Enter cold brew. Not iced coffee made with hot espresso poured over ice. Not a hurried jug in the fridge. Properly slow-steeped, single-origin, made-at-home cold brew — the kind that rewards patience with a cup so smooth and chocolatey it tastes like it was designed for May afternoons in the garden.
This year, cold coffee has officially shed its summer-only label. Industry data shows non-espresso specialty drinks like cold brew grew by more than 40% between 2020 and 2025, and the trend isn't slowing. But while cafés are pouring more cold brew than ever, the real story for 2026 is what's happening at home — brewers are choosing single origins, paying attention to grind, and treating the long steep as a weekend ritual rather than a chore.
The onset of spring is the perfect excuse to start.
Why Cold Brew, Why Now
Cold brew is the slowest fast drink you'll ever make. You put coarse coffee in cold water on Saturday afternoon, and on Sunday morning your fridge has gifted you something extraordinary — naturally sweet, lower in acidity than hot coffee, and somehow softer on the palate without losing depth.
Three things make 2026 the year to take it seriously at home:
- Lighter, fruitier roasts have become the standard for cold brew. Gone is the era of bitter, over-extracted concentrate. Today's brewers select beans for clarity and character.
- Cold brew keeps in the fridge for up to two weeks. One slow Saturday brew can quietly fuel an entire week of mornings.
- It's deeply customisable. Straight, with milk, with tonic, with a splash of citrus — no espresso machine required.
What You'll Need
You don't need expensive kit.
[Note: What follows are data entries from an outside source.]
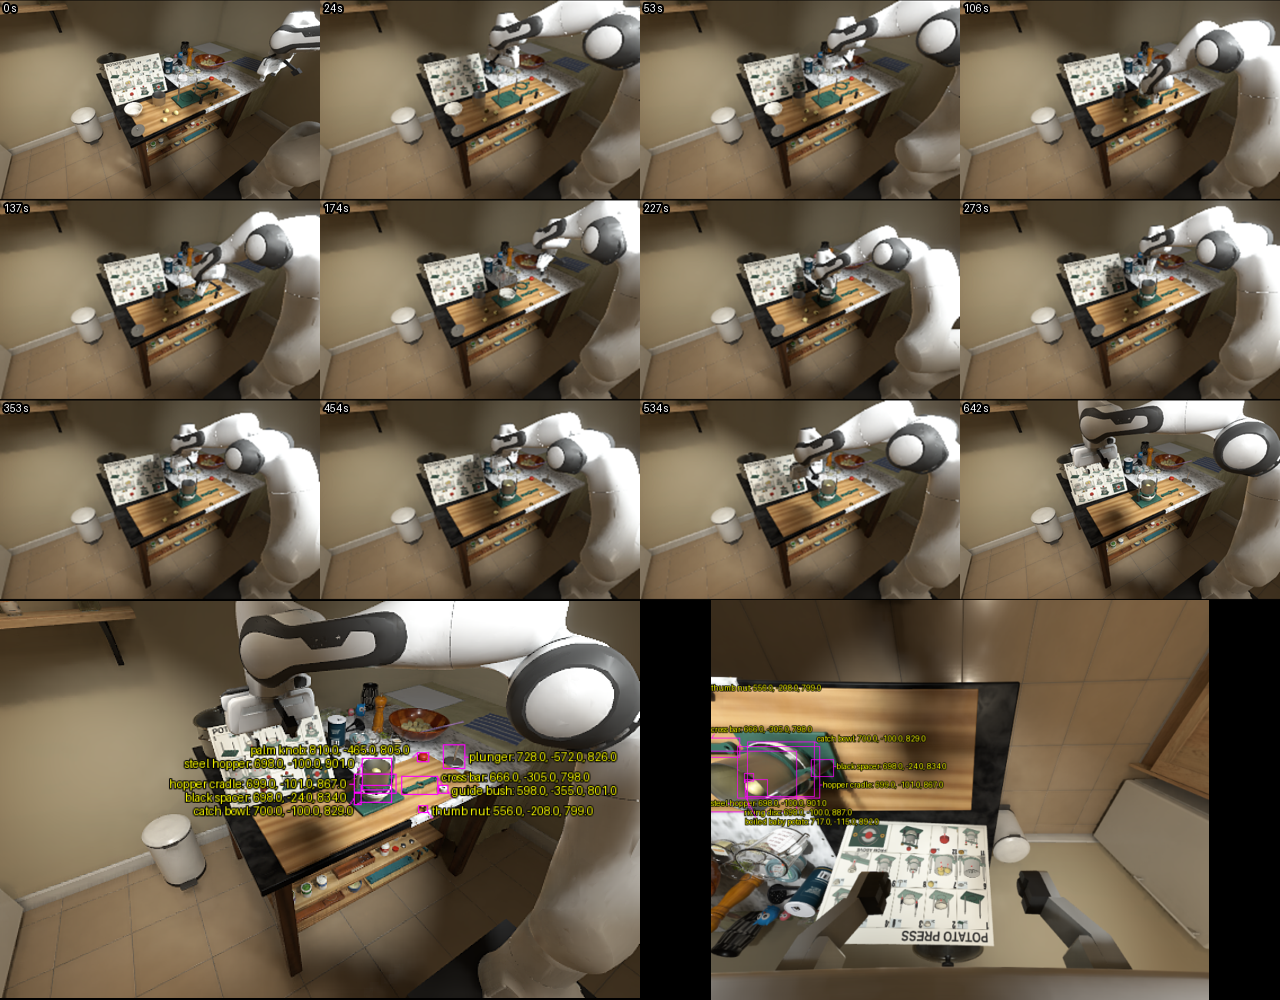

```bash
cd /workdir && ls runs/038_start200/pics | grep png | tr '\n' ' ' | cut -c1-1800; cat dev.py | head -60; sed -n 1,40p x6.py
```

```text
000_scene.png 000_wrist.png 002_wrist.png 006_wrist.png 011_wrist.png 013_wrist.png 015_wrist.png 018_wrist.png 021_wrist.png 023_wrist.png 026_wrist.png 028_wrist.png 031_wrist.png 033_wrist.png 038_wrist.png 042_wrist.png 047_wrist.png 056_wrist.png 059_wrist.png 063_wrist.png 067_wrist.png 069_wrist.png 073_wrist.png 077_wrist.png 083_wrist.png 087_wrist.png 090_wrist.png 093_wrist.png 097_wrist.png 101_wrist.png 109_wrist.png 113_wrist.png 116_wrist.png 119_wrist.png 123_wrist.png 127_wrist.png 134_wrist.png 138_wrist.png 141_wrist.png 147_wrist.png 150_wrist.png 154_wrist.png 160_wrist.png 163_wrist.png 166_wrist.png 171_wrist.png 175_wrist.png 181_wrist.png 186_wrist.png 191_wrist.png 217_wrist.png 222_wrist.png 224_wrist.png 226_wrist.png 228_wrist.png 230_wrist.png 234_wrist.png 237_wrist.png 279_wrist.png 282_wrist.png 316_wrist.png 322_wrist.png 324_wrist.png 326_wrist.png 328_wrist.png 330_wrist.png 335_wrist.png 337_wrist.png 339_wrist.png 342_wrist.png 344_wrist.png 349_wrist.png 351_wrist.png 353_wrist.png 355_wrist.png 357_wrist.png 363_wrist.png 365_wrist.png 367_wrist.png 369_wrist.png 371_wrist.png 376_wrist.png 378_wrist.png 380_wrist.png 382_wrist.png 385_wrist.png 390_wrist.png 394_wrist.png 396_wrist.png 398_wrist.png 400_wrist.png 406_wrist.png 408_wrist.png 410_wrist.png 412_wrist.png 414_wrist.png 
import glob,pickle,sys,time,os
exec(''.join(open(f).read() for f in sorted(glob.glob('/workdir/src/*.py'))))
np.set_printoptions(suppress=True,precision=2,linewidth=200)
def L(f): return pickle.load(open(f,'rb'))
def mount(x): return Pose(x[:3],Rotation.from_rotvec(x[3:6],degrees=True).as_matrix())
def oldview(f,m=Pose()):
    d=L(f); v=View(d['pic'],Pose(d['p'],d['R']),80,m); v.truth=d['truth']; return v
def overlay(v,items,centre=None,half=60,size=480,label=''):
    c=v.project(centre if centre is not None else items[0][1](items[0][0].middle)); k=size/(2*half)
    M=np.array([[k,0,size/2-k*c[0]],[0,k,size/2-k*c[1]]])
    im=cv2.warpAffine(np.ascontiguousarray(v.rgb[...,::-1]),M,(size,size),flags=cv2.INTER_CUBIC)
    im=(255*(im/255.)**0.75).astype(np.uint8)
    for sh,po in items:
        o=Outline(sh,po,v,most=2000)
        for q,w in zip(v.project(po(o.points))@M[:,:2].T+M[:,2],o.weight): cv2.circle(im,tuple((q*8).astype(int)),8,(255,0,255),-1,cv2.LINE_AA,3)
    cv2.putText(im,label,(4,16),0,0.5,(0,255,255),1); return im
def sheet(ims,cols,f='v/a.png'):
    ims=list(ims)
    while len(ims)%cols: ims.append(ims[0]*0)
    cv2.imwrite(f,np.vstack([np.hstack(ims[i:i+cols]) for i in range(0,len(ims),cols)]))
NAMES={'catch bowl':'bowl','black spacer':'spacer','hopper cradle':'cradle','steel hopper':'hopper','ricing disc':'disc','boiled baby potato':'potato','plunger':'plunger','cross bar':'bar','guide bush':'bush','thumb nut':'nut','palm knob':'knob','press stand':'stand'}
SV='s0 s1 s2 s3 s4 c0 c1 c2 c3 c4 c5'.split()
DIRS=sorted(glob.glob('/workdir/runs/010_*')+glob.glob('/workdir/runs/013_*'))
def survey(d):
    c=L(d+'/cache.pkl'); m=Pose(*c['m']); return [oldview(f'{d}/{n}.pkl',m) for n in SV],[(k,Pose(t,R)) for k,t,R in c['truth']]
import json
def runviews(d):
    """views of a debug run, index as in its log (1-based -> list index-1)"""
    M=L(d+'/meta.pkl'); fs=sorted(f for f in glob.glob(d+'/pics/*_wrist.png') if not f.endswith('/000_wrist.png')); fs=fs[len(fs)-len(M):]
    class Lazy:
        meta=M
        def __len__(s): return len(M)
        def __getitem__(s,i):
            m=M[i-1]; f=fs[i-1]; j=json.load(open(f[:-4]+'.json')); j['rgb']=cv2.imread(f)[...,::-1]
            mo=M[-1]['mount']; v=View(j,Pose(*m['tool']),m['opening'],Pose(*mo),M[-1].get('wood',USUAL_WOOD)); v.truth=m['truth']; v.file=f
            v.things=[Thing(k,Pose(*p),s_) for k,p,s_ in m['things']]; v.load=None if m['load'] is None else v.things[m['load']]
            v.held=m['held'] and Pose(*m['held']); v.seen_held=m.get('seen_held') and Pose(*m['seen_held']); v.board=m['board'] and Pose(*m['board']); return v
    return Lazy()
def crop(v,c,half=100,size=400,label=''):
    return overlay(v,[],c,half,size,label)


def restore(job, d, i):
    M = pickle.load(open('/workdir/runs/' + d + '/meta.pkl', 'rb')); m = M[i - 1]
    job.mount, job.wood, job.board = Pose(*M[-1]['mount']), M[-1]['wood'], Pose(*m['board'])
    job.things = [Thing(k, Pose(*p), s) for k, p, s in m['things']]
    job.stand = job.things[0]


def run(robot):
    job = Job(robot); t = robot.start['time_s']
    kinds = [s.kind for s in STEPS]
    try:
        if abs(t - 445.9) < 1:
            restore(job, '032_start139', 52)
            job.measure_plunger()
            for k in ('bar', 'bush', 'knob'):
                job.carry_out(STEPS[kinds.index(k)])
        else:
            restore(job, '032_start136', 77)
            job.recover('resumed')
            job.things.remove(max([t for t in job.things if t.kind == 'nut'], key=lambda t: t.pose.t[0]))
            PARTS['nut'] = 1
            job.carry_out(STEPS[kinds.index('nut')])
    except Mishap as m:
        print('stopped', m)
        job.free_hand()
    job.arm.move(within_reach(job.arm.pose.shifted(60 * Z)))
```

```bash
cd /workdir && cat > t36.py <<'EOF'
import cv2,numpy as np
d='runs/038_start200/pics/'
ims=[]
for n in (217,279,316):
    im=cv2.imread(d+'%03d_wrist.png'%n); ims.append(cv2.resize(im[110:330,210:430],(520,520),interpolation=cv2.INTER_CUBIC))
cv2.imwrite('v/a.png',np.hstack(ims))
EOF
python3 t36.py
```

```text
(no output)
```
Here's the minimum:
- A 1-litre jar with a lid (a Kilner jar is ideal)
- A fine-mesh sieve, a muslin cloth, or a simple cold brew filter bag
- 100g of coarsely ground specialty coffee
- 1 litre of filtered cold water
- Patience (12 to 18 hours of it)
A 1:10 ratio of coffee to water is the home brewer's sweet spot. It produces a balanced cup you can drink straight, or you can pull a stronger 1:8 brew and dilute to taste.
Choosing the Right Bean
This is where the magic actually lives. Cold brewing softens a lot of the brightness you'd get from a pour-over, so you want a bean with character and structure to begin with.
Our Rwanda Kigali is a beautiful match. Its notes of vanilla, berry and rhubarb hold up gorgeously through a long steep — the cold method softens its acidity into something jammy, almost wine-like. It's the kind of cold brew that reminds you why you got into specialty coffee in the first place.
If you'd rather lean into something cosier, a Brazilian or Colombian single origin will give you walnut, brown sugar and toffee in cold form — closer to a classic milkshake-style profile that works beautifully with oat milk over ice.
Either way: ask us for a coarse grind at checkout, or grind at home as coarse as sea salt. Anything finer and you'll over-extract.
The Slow Method
- Weigh out 100g of coarsely ground coffee.
- Add it to your jar.
- Pour in 1 litre of cold filtered water, slowly, making sure all the grounds are saturated.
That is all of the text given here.